Permitted development

AA.  The enlargement of a dwellinghouse consisting of the construction of—

(a)up to two additional storeys, where the existing dwellinghouse consists of two or more storeys; or

(b)one additional storey, where the existing dwellinghouse consists of one storey,

immediately above the topmost storey of the dwellinghouse, together with any engineering operations reasonably necessary for the purpose of that construction.

Development not permitted

AA.1.  Development is not permitted by Class AA if—

(a)permission to use the dwellinghouse as a dwellinghouse has been granted only by virtue of Class M, MA, N, O, P, PA or Q of Part 3 of this Schedule (changes of use);

(b)the dwellinghouse is located on—

(i)article 2(3) land; or

(ii)a site of special scientific interest;

(c)the dwellinghouse was constructed before 1st July 1948 or after 28th October 2018;

(d)the existing dwellinghouse has been enlarged by the addition of one or more storeys above the original dwellinghouse, whether in reliance on the permission granted by Class AA or otherwise;

(e)following the development the height of the highest part of the roof of the dwellinghouse would exceed 18 metres;

(f)following the development the height of the highest part of the roof of the dwellinghouse would exceed the height of the highest part of the roof of the existing dwellinghouse by more than—

(i)3.5 metres, where the existing dwellinghouse consists of one storey; or

(ii)7 metres, where the existing dwellinghouse consists of more than one storey;

(g)the dwellinghouse is not detached and following the development the height of the highest part of its roof would exceed by more than 3.5 metres—

(i)in the case of a semi-detached house, the height of the highest part of the roof of the building with which it shares a party wall (or, as the case may be, which has a main wall adjoining its main wall); or

(ii)in the case of a terrace house, the height of the highest part of the roof of every other building in the row in which it is situated;

(h)the floor to ceiling height of any additional storey, measured internally, would exceed the lower of—

(i)3 metres; or

(ii)the floor to ceiling height, measured internally, of any storey of the principal part of the existing dwellinghouse;

(i)any additional storey is constructed other than on the principal part of the dwellinghouse;

(j)the development would include the provision of visible support structures on or attached to the exterior of the dwellinghouse upon completion of the development; or

(k)the development would include any engineering operations other than works within the curtilage of the dwellinghouse to strengthen its existing walls or existing foundations.

 

Mark’s comments.

“This except of the legislation probably reads as a long (confuing and boring!) checklist; that’s exactly what it is.  Think of it in these terms, the Government has said you can build X within the curtilage of your dwellinghouse (there are two terms I’ll need to talk about in another post).  However, if you want to build X you must comply with a series of “rules”.  If you do not, whatever you want to build needs planning permission.  If you’ve gone ahead and built it anyway, its at your own risk and you might well be told to knock it down again.”

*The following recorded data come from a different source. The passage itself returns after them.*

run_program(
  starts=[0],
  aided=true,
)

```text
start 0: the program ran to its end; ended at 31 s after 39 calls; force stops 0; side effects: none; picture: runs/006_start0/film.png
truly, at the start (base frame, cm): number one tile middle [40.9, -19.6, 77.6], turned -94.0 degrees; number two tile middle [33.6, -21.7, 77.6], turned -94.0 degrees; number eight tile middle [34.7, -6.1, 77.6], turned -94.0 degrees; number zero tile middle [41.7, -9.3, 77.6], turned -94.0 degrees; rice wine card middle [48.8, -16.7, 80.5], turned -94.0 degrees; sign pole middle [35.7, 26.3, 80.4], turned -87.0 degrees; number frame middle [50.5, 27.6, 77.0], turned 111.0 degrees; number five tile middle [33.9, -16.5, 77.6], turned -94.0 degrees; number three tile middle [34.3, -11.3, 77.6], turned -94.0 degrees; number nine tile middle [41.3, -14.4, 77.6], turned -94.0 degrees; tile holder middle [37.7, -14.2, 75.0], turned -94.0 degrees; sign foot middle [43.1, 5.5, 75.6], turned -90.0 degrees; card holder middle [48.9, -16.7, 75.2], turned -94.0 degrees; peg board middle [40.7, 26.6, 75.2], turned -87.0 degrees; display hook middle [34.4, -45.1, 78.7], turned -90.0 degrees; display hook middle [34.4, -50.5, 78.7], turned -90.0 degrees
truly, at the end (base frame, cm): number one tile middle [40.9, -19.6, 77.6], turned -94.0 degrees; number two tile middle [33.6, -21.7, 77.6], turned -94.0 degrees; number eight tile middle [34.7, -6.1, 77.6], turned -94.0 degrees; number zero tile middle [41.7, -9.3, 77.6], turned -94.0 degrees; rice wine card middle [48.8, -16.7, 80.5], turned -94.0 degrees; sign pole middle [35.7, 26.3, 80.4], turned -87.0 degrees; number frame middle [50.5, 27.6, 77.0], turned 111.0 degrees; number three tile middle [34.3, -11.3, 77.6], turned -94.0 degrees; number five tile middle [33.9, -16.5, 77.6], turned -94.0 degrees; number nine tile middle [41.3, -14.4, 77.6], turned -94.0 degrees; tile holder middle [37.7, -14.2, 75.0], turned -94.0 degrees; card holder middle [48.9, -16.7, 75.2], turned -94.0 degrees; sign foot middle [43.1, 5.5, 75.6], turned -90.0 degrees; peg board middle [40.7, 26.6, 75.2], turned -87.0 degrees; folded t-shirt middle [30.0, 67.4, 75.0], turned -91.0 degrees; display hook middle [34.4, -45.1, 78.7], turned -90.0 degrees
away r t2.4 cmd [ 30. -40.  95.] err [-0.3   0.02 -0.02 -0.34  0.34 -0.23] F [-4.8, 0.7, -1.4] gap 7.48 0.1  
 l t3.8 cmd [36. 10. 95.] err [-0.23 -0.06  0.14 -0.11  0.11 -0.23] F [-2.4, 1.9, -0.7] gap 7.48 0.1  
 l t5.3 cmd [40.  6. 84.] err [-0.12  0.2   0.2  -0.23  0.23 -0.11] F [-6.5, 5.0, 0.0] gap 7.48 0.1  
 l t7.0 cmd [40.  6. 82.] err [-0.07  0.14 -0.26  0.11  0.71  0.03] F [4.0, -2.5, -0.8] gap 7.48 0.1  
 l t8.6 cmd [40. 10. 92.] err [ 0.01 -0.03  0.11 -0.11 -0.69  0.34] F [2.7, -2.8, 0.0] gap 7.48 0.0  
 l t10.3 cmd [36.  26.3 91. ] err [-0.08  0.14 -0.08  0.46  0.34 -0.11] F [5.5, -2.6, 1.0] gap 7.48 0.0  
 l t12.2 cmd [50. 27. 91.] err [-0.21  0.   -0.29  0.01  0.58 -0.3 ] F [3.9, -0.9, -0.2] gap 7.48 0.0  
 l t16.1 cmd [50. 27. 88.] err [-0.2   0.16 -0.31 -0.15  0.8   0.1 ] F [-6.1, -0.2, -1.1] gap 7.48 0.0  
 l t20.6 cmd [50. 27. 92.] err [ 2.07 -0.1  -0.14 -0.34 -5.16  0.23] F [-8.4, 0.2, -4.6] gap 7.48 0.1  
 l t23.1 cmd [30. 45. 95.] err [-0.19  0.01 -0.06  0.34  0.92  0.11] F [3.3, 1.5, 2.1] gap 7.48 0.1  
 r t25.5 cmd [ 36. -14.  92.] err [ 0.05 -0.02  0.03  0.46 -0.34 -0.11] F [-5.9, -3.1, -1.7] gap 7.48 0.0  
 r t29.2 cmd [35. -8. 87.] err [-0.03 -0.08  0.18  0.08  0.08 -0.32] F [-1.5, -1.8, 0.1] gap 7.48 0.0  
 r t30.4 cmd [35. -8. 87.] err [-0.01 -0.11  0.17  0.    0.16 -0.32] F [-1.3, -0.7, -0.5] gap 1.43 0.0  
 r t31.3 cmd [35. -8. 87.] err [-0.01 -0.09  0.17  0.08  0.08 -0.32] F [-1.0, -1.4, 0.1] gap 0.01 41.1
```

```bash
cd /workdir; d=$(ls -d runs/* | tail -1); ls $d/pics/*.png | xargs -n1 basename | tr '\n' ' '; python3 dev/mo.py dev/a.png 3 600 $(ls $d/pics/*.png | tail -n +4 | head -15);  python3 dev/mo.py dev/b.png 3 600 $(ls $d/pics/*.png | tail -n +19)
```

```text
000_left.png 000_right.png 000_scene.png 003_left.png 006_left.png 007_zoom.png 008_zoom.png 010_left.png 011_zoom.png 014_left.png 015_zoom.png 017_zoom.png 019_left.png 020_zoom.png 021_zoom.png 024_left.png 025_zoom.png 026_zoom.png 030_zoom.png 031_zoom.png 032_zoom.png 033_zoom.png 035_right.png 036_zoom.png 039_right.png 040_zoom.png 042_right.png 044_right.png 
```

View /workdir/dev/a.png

What is the point of putting this here?  Well I guess its an attempt to convince you that this isn’t as simple as, “the man down the pub told me that his mate Barry was told by his mechanic Steve that he could have an 8m extension without checking first”.  Please don’t listen to him, or at least smile sweetly if its his turn to get a round in!

Some will suggest that its too expensive to ask for the advice of a planning consultant.  In most cases I’d suggest your houses is the most expensive thing you own, do you really want to take the risk of adding something to it when you’re not 100% sure you’re allowed?  I know I wouldn’t.